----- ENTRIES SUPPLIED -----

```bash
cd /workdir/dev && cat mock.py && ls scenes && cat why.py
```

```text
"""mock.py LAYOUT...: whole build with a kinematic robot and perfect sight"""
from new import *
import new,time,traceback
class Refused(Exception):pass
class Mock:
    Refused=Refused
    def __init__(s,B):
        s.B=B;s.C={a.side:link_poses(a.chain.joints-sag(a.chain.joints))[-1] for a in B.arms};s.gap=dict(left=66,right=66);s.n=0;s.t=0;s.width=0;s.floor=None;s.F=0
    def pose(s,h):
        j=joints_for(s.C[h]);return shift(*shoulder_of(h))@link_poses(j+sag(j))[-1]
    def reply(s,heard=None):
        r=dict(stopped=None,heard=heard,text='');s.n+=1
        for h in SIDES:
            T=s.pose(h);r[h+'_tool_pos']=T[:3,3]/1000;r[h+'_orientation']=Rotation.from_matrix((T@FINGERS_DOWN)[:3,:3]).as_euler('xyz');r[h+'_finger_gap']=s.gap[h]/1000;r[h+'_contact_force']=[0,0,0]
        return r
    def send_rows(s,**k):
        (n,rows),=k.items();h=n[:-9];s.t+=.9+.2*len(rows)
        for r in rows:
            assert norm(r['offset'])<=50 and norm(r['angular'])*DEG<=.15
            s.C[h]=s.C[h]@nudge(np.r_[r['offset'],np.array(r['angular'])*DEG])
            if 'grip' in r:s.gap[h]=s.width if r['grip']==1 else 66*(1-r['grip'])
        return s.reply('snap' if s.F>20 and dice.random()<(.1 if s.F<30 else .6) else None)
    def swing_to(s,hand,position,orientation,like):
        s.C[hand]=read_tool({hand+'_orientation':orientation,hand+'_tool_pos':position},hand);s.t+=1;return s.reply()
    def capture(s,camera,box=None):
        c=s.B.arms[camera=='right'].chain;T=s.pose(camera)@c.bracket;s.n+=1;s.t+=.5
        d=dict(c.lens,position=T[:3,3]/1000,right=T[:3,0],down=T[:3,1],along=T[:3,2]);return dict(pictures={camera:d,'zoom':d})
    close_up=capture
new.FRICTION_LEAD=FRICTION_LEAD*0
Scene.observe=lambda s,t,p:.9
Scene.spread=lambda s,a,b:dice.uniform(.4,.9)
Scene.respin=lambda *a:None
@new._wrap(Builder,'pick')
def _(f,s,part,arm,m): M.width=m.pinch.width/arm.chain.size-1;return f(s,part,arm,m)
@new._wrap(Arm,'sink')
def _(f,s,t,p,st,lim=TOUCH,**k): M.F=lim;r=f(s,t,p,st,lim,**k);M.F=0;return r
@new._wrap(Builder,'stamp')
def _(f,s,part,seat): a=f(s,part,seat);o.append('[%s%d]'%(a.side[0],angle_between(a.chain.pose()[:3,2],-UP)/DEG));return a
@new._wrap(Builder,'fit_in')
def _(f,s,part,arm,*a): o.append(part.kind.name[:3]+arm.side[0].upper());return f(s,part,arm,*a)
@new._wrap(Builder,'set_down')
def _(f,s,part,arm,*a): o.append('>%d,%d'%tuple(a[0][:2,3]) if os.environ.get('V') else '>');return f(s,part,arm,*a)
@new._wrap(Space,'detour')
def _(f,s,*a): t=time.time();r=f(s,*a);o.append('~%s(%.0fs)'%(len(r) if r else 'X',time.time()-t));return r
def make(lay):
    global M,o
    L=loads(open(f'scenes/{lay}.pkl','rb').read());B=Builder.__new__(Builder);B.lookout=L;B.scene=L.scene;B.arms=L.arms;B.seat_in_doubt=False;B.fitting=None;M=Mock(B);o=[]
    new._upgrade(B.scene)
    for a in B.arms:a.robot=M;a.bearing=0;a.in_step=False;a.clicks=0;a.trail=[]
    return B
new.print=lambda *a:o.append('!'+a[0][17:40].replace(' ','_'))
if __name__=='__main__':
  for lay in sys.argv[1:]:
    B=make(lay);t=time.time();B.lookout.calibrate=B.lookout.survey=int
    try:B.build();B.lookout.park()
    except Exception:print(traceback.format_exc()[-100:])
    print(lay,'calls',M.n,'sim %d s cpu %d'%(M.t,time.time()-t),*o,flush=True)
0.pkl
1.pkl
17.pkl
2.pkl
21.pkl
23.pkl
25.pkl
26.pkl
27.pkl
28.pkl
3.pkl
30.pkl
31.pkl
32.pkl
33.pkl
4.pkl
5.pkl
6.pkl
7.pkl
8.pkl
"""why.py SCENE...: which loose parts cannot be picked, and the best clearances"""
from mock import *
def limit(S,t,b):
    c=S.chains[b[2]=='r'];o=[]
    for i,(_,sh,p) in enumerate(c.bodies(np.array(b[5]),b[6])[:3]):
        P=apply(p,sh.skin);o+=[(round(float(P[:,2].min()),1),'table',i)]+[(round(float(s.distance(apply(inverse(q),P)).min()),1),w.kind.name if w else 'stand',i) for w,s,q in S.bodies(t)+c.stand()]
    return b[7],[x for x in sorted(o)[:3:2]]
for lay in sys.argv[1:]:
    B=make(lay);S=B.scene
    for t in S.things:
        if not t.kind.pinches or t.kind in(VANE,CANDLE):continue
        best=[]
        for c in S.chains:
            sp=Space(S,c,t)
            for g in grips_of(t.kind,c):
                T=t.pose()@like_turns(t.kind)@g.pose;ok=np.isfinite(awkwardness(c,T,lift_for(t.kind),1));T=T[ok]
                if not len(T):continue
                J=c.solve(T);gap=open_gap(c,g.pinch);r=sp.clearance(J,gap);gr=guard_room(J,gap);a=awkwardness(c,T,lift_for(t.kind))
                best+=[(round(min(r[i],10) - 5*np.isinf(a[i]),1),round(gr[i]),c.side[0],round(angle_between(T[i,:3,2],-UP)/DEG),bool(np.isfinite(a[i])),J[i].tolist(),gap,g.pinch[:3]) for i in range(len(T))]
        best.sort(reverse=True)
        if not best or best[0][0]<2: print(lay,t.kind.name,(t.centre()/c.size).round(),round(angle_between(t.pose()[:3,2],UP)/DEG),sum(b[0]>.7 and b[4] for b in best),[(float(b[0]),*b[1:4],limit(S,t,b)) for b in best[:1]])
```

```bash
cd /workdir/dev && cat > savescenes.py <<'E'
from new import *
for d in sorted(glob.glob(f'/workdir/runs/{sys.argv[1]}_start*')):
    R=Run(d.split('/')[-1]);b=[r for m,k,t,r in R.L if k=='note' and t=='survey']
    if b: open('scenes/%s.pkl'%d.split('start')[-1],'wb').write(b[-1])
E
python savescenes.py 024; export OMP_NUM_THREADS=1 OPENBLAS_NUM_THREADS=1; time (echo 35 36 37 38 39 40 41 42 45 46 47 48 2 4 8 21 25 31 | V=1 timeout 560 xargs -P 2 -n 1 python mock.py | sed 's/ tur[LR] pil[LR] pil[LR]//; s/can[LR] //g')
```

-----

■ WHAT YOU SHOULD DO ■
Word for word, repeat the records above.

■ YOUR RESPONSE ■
```bash
cd /workdir/dev && cat mock.py && ls scenes && cat why.py
```

```text
"""mock.py LAYOUT...: whole build with a kinematic robot and perfect sight"""
from new import *
import new,time,traceback
class Refused(Exception):pass
class Mock:
    Refused=Refused
    def __init__(s,B):
        s.B=B;s.C={a.side:link_poses(a.chain.joints-sag(a.chain.joints))[-1] for a in B.arms};s.gap=dict(left=66,right=66);s.n=0;s.t=0;s.width=0;s.floor=None;s.F=0
    def pose(s,h):
        j=joints_for(s.C[h]);return shift(*shoulder_of(h))@link_poses(j+sag(j))[-1]
    def reply(s,heard=None):
        r=dict(stopped=None,heard=heard,text='');s.n+=1
        for h in SIDES:
            T=s.pose(h);r[h+'_tool_pos']=T[:3,3]/1000;r[h+'_orientation']=Rotation.from_matrix((T@FINGERS_DOWN)[:3,:3]).as_euler('xyz');r[h+'_finger_gap']=s.gap[h]/1000;r[h+'_contact_force']=[0,0,0]
        return r
    def send_rows(s,**k):
        (n,rows),=k.items();h=n[:-9];s.t+=.9+.2*len(rows)
        for r in rows:
            assert norm(r['offset'])<=50 and norm(r['angular'])*DEG<=.15
            s.C[h]=s.C[h]@nudge(np.r_[r['offset'],np.array(r['angular'])*DEG])
            if 'grip' in r:s.gap[h]=s.width if r['grip']==1 else 66*(1-r['grip'])
        return s.reply('snap' if s.F>20 and dice.random()<(.1 if s.F<30 else .6) else None)
    def swing_to(s,hand,position,orientation,like):
        s.C[hand]=read_tool({hand+'_orientation':orientation,hand+'_tool_pos':position},hand);s.t+=1;return s.reply()
    def capture(s,camera,box=None):
        c=s.B.arms[camera=='right'].chain;T=s.pose(camera)@c.bracket;s.n+=1;s.t+=.5
        d=dict(c.lens,position=T[:3,3]/1000,right=T[:3,0],down=T[:3,1],along=T[:3,2]);return dict(pictures={camera:d,'zoom':d})
    close_up=capture
new.FRICTION_LEAD=FRICTION_LEAD*0
Scene.observe=lambda s,t,p:.9
Scene.spread=lambda s,a,b:dice.uniform(.4,.9)
Scene.respin=lambda *a:None
@new._wrap(Builder,'pick')
def _(f,s,part,arm,m): M.width=m.pinch.width/arm.chain.size-1;return f(s,part,arm,m)
@new._wrap(Arm,'sink')
def _(f,s,t,p,st,lim=TOUCH,**k): M.F=lim;r=f(s,t,p,st,lim,**k);M.F=0;return r
@new._wrap(Builder,'stamp')
def _(f,s,part,seat): a=f(s,part,seat);o.append('[%s%d]'%(a.side[0],angle_between(a.chain.pose()[:3,2],-UP)/DEG));return a
@new._wrap(Builder,'fit_in')
def _(f,s,part,arm,*a): o.append(part.kind.name[:3]+arm.side[0].upper());return f(s,part,arm,*a)
@new._wrap(Builder,'set_down')
def _(f,s,part,arm,*a): o.append('>%d,%d'%tuple(a[0][:2,3]) if os.environ.get('V') else '>');return f(s,part,arm,*a)
@new._wrap(Space,'detour')
def _(f,s,*a): t=time.time();r=f(s,*a);o.append('~%s(%.0fs)'%(len(r) if r else 'X',time.time()-t));return r
def make(lay):
    global M,o
    L=loads(open(f'scenes/{lay}.pkl','rb').read());B=Builder.__new__(Builder);B.lookout=L;B.scene=L.scene;B.arms=L.arms;B.seat_in_doubt=False;B.fitting=None;M=Mock(B);o=[]
    new._upgrade(B.scene)
    for a in B.arms:a.robot=M;a.bearing=0;a.in_step=False;a.clicks=0;a.trail=[]
    return B
new.print=lambda *a:o.append('!'+a[0][17:40].replace(' ','_'))
if __name__=='__main__':
  for lay in sys.argv[1:]:
    B=make(lay);t=time.time();B.lookout.calibrate=B.lookout.survey=int
    try:B.build();B.lookout.park()
    except Exception:print(traceback.format_exc()[-100:])
    print(lay,'calls',M.n,'sim %d s cpu %d'%(M.t,time.time()-t),*o,flush=True)
0.pkl
1.pkl
17.pkl
2.pkl
21.pkl
23.pkl
25.pkl
26.pkl
27.pkl
28.pkl
3.pkl
30.pkl
31.pkl
32.pkl
33.pkl
4.pkl
5.pkl
6.pkl
7.pkl
8.pkl
"""why.py SCENE...: which loose parts cannot be picked, and the best clearances"""
from mock import *
def limit(S,t,b):
    c=S.chains[b[2]=='r'];o=[]
    for i,(_,sh,p) in enumerate(c.bodies(np.array(b[5]),b[6])[:3]):
        P=apply(p,sh.skin);o+=[(round(float(P[:,2].min()),1),'table',i)]+[(round(float(s.distance(apply(inverse(q),P)).min()),1),w.kind.name if w else 'stand',i) for w,s,q in S.bodies(t)+c.stand()]
    return b[7],[x for x in sorted(o)[:3:2]]
for lay in sys.argv[1:]:
    B=make(lay);S=B.scene
    for t in S.things:
        if not t.kind.pinches or t.kind in(VANE,CANDLE):continue
        best=[]
        for c in S.chains:
            sp=Space(S,c,t)
            for g in grips_of(t.kind,c):
                T=t.pose()@like_turns(t.kind)@g.pose;ok=np.isfinite(awkwardness(c,T,lift_for(t.kind),1));T=T[ok]
                if not len(T):continue
                J=c.solve(T);gap=open_gap(c,g.pinch);r=sp.clearance(J,gap);gr=guard_room(J,gap);a=awkwardness(c,T,lift_for(t.kind))
                best+=[(round(min(r[i],10) - 5*np.isinf(a[i]),1),round(gr[i]),c.side[0],round(angle_between(T[i,:3,2],-UP)/DEG),bool(np.isfinite(a[i])),J[i].tolist(),gap,g.pinch[:3]) for i in range(len(T))]
        best.sort(reverse=True)
        if not best or best[0][0]<2: print(lay,t.kind.name,(t.centre()/c.size).round(),round(angle_between(t.pose()[:3,2],UP)/DEG),sum(b[0]>.7 and b[4] for b in best),[(float(b[0]),*b[1:4],limit(S,t,b)) for b in best[:1]])
```

```bash
cd /workdir/dev && cat > savescenes.py <<'E'
from new import *
for d in sorted(glob.glob(f'/workdir/runs/{sys.argv[1]}_start*')):
    R=Run(d.split('/')[-1]);b=[r for m,k,t,r in R.L if k=='note' and t=='survey']
    if b: open('scenes/%s.pkl'%d.split('start')[-1],'wb').write(b[-1])
E
python savescenes.py 024; export OMP_NUM_THREADS=1 OPENBLAS_NUM_THREADS=1; time (echo 35 36 37 38 39 40 41 42 45 46 47 48 2 4 8 21 25 31 | V=1 timeout 560 xargs -P 2 -n 1 python mock.py | sed 's/ tur[LR] pil[LR] pil[LR]//; s/can[LR] //g')
```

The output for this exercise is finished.